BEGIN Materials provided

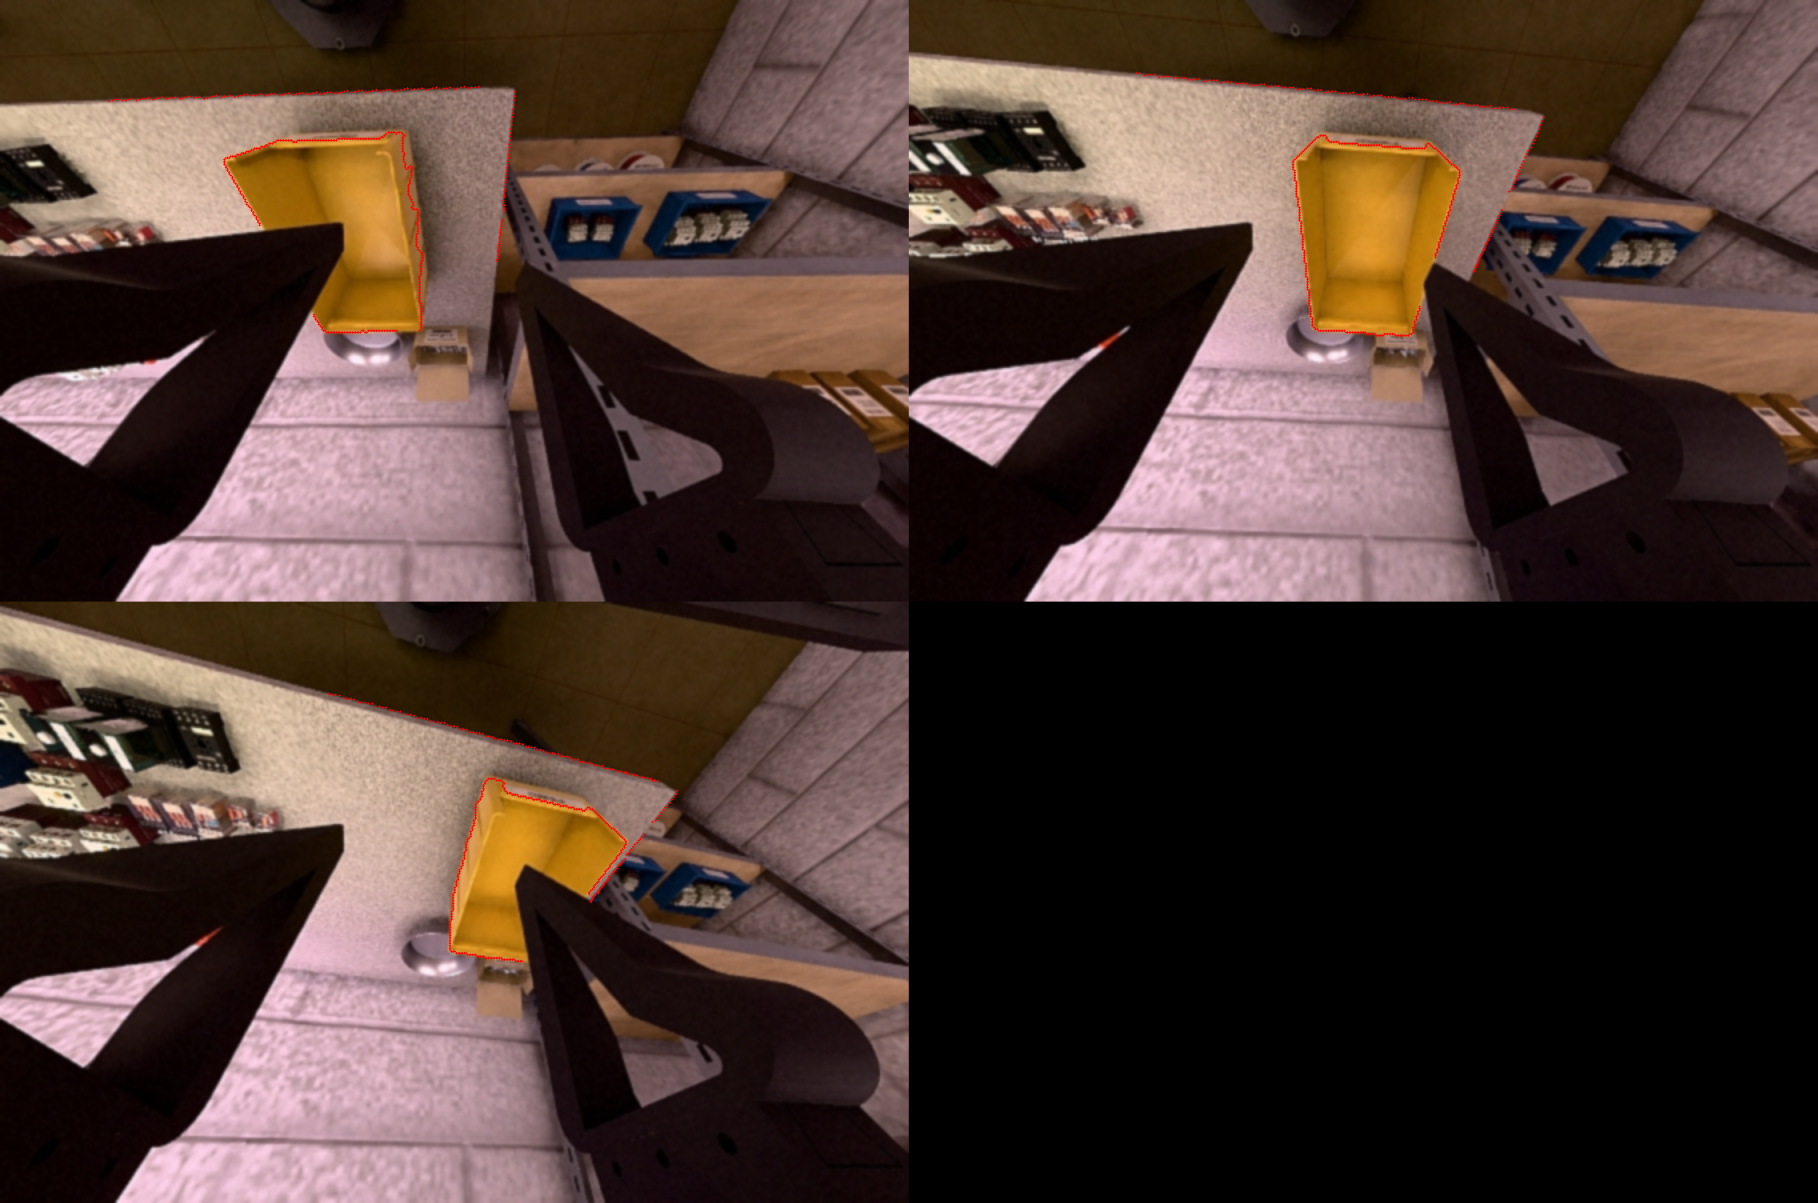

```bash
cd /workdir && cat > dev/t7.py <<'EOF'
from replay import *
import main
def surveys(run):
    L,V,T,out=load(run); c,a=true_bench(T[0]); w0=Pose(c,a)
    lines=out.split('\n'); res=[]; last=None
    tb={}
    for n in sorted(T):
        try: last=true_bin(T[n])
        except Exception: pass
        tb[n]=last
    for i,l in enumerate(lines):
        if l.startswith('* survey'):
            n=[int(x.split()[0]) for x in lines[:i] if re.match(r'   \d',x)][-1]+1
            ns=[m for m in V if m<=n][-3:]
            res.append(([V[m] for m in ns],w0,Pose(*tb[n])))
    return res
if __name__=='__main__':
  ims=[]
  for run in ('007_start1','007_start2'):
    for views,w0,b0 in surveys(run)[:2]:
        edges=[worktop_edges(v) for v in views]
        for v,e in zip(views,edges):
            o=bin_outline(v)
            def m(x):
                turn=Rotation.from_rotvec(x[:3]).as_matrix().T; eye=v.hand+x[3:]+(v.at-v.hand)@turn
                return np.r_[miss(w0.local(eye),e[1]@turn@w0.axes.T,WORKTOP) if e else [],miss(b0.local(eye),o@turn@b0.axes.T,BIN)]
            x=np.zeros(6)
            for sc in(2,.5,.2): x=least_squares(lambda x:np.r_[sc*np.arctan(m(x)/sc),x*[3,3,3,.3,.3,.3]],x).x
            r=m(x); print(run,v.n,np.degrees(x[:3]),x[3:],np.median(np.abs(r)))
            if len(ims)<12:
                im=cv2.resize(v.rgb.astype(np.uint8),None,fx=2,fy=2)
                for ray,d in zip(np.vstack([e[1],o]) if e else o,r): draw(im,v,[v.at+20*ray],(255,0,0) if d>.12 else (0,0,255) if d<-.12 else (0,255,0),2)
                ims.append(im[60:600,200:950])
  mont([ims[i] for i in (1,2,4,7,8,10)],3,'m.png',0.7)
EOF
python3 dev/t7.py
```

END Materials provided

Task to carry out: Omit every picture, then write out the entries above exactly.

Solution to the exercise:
```bash
cd /workdir && cat > dev/t7.py <<'EOF'
from replay import *
import main
def surveys(run):
    L,V,T,out=load(run); c,a=true_bench(T[0]); w0=Pose(c,a)
    lines=out.split('\n'); res=[]; last=None
    tb={}
    for n in sorted(T):
        try: last=true_bin(T[n])
        except Exception: pass
        tb[n]=last
    for i,l in enumerate(lines):
        if l.startswith('* survey'):
            n=[int(x.split()[0]) for x in lines[:i] if re.match(r'   \d',x)][-1]+1
            ns=[m for m in V if m<=n][-3:]
            res.append(([V[m] for m in ns],w0,Pose(*tb[n])))
    return res
if __name__=='__main__':
  ims=[]
  for run in ('007_start1','007_start2'):
    for views,w0,b0 in surveys(run)[:2]:
        edges=[worktop_edges(v) for v in views]
        for v,e in zip(views,edges):
            o=bin_outline(v)
            def m(x):
                turn=Rotation.from_rotvec(x[:3]).as_matrix().T; eye=v.hand+x[3:]+(v.at-v.hand)@turn
                return np.r_[miss(w0.local(eye),e[1]@turn@w0.axes.T,WORKTOP) if e else [],miss(b0.local(eye),o@turn@b0.axes.T,BIN)]
            x=np.zeros(6)
            for sc in(2,.5,.2): x=least_squares(lambda x:np.r_[sc*np.arctan(m(x)/sc),x*[3,3,3,.3,.3,.3]],x).x
            r=m(x); print(run,v.n,np.degrees(x[:3]),x[3:],np.median(np.abs(r)))
            if len(ims)<12:
                im=cv2.resize(v.rgb.astype(np.uint8),None,fx=2,fy=2)
                for ray,d in zip(np.vstack([e[1],o]) if e else o,r): draw(im,v,[v.at+20*ray],(255,0,0) if d>.12 else (0,0,255) if d<-.12 else (0,255,0),2)
                ims.append(im[60:600,200:950])
  mont([ims[i] for i in (1,2,4,7,8,10)],3,'m.png',0.7)
EOF
python3 dev/t7.py
```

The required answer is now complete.